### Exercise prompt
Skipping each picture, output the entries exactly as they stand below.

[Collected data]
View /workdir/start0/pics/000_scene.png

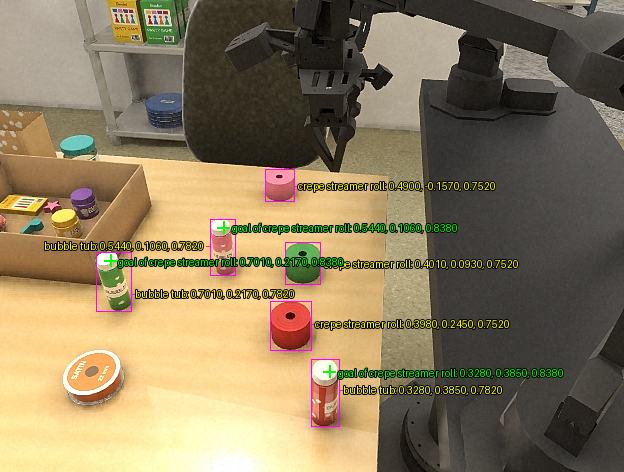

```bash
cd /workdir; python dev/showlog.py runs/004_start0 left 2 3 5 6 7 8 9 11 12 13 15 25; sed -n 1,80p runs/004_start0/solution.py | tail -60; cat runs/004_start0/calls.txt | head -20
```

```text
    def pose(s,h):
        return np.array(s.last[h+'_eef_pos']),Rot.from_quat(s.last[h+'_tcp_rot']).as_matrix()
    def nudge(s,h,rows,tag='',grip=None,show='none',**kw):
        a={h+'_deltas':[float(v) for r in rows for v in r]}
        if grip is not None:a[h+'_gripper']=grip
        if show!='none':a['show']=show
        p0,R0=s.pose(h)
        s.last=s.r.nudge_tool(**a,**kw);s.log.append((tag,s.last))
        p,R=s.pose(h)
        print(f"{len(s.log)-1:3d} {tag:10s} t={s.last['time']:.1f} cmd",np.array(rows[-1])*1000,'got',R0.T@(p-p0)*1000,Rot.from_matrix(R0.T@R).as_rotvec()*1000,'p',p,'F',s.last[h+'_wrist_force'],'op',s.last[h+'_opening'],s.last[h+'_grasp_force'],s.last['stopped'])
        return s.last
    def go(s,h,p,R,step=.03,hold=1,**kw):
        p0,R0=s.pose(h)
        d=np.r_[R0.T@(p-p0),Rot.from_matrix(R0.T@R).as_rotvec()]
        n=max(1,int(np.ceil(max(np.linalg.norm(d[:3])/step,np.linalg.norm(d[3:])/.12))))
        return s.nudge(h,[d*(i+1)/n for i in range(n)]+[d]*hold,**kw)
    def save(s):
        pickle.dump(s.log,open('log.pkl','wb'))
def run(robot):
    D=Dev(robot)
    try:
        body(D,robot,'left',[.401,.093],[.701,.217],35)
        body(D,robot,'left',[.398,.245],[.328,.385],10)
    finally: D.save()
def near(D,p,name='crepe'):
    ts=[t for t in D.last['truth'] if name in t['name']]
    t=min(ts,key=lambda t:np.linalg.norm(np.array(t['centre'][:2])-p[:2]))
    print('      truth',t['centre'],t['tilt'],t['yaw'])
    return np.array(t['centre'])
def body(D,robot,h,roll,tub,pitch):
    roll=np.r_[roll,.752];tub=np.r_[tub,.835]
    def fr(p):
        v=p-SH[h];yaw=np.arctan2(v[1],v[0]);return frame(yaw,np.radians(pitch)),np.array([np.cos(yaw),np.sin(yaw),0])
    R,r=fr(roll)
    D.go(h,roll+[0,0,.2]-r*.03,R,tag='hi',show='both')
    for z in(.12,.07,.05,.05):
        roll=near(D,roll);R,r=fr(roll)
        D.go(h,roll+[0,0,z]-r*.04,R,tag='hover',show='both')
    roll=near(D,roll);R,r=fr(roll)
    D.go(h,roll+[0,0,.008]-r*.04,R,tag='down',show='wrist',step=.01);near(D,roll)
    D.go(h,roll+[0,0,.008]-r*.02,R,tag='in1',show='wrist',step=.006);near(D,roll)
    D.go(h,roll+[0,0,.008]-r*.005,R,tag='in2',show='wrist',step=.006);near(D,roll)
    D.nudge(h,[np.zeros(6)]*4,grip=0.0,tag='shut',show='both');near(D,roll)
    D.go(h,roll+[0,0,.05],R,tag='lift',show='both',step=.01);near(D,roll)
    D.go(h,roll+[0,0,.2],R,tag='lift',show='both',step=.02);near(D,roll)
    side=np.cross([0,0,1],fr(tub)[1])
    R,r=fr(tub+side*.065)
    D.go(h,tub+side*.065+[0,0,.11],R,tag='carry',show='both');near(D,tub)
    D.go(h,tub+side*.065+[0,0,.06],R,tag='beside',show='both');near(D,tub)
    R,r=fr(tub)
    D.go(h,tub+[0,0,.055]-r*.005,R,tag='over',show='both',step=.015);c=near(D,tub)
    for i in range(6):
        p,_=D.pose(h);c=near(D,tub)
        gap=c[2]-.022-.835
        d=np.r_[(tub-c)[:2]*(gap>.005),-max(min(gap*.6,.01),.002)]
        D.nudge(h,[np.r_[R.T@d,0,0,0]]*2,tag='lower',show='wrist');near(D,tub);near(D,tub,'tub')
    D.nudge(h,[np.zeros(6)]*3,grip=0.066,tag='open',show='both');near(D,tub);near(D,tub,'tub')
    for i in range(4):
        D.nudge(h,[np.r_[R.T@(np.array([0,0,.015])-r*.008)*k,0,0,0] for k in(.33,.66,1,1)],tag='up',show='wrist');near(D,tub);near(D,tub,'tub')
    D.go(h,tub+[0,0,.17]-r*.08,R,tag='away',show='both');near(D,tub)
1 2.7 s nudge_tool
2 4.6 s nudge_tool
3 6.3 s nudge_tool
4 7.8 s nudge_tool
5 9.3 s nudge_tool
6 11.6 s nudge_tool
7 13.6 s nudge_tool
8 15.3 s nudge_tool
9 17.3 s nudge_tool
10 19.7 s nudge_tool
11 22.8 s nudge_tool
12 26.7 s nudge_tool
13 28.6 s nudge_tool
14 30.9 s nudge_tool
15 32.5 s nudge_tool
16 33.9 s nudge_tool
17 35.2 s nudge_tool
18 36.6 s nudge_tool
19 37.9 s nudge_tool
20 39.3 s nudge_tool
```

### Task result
View /workdir/start0/pics/000_scene.png


```bash
cd /workdir; python dev/showlog.py runs/004_start0 left 2 3 5 6 7 8 9 11 12 13 15 25; sed -n 1,80p runs/004_start0/solution.py | tail -60; cat runs/004_start0/calls.txt | head -20
```

```text
    def pose(s,h):
        return np.array(s.last[h+'_eef_pos']),Rot.from_quat(s.last[h+'_tcp_rot']).as_matrix()
    def nudge(s,h,rows,tag='',grip=None,show='none',**kw):
        a={h+'_deltas':[float(v) for r in rows for v in r]}
        if grip is not None:a[h+'_gripper']=grip
        if show!='none':a['show']=show
        p0,R0=s.pose(h)
        s.last=s.r.nudge_tool(**a,**kw);s.log.append((tag,s.last))
        p,R=s.pose(h)
        print(f"{len(s.log)-1:3d} {tag:10s} t={s.last['time']:.1f} cmd",np.array(rows[-1])*1000,'got',R0.T@(p-p0)*1000,Rot.from_matrix(R0.T@R).as_rotvec()*1000,'p',p,'F',s.last[h+'_wrist_force'],'op',s.last[h+'_opening'],s.last[h+'_grasp_force'],s.last['stopped'])
        return s.last
    def go(s,h,p,R,step=.03,hold=1,**kw):
        p0,R0=s.pose(h)
        d=np.r_[R0.T@(p-p0),Rot.from_matrix(R0.T@R).as_rotvec()]
        n=max(1,int(np.ceil(max(np.linalg.norm(d[:3])/step,np.linalg.norm(d[3:])/.12))))
        return s.nudge(h,[d*(i+1)/n for i in range(n)]+[d]*hold,**kw)
    def save(s):
        pickle.dump(s.log,open('log.pkl','wb'))
def run(robot):
    D=Dev(robot)
    try:
        body(D,robot,'left',[.401,.093],[.701,.217],35)
        body(D,robot,'left',[.398,.245],[.328,.385],10)
    finally: D.save()
def near(D,p,name='crepe'):
    ts=[t for t in D.last['truth'] if name in t['name']]
    t=min(ts,key=lambda t:np.linalg.norm(np.array(t['centre'][:2])-p[:2]))
    print('      truth',t['centre'],t['tilt'],t['yaw'])
    return np.array(t['centre'])
def body(D,robot,h,roll,tub,pitch):
    roll=np.r_[roll,.752];tub=np.r_[tub,.835]
    def fr(p):
        v=p-SH[h];yaw=np.arctan2(v[1],v[0]);return frame(yaw,np.radians(pitch)),np.array([np.cos(yaw),np.sin(yaw),0])
    R,r=fr(roll)
    D.go(h,roll+[0,0,.2]-r*.03,R,tag='hi',show='both')
    for z in(.12,.07,.05,.05):
        roll=near(D,roll);R,r=fr(roll)
        D.go(h,roll+[0,0,z]-r*.04,R,tag='hover',show='both')
    roll=near(D,roll);R,r=fr(roll)
    D.go(h,roll+[0,0,.008]-r*.04,R,tag='down',show='wrist',step=.01);near(D,roll)
    D.go(h,roll+[0,0,.008]-r*.02,R,tag='in1',show='wrist',step=.006);near(D,roll)
    D.go(h,roll+[0,0,.008]-r*.005,R,tag='in2',show='wrist',step=.006);near(D,roll)
    D.nudge(h,[np.zeros(6)]*4,grip=0.0,tag='shut',show='both');near(D,roll)
    D.go(h,roll+[0,0,.05],R,tag='lift',show='both',step=.01);near(D,roll)
    D.go(h,roll+[0,0,.2],R,tag='lift',show='both',step=.02);near(D,roll)
    side=np.cross([0,0,1],fr(tub)[1])
    R,r=fr(tub+side*.065)
    D.go(h,tub+side*.065+[0,0,.11],R,tag='carry',show='both');near(D,tub)
    D.go(h,tub+side*.065+[0,0,.06],R,tag='beside',show='both');near(D,tub)
    R,r=fr(tub)
    D.go(h,tub+[0,0,.055]-r*.005,R,tag='over',show='both',step=.015);c=near(D,tub)
    for i in range(6):
        p,_=D.pose(h);c=near(D,tub)
        gap=c[2]-.022-.835
        d=np.r_[(tub-c)[:2]*(gap>.005),-max(min(gap*.6,.01),.002)]
        D.nudge(h,[np.r_[R.T@d,0,0,0]]*2,tag='lower',show='wrist');near(D,tub);near(D,tub,'tub')
    D.nudge(h,[np.zeros(6)]*3,grip=0.066,tag='open',show='both');near(D,tub);near(D,tub,'tub')
    for i in range(4):
        D.nudge(h,[np.r_[R.T@(np.array([0,0,.015])-r*.008)*k,0,0,0] for k in(.33,.66,1,1)],tag='up',show='wrist');near(D,tub);near(D,tub,'tub')
    D.go(h,tub+[0,0,.17]-r*.08,R,tag='away',show='both');near(D,tub)
1 2.7 s nudge_tool
2 4.6 s nudge_tool
3 6.3 s nudge_tool
4 7.8 s nudge_tool
5 9.3 s nudge_tool
6 11.6 s nudge_tool
7 13.6 s nudge_tool
8 15.3 s nudge_tool
9 17.3 s nudge_tool
10 19.7 s nudge_tool
11 22.8 s nudge_tool
12 26.7 s nudge_tool
13 28.6 s nudge_tool
14 30.9 s nudge_tool
15 32.5 s nudge_tool
16 33.9 s nudge_tool
17 35.2 s nudge_tool
18 36.6 s nudge_tool
19 37.9 s nudge_tool
20 39.3 s nudge_tool
```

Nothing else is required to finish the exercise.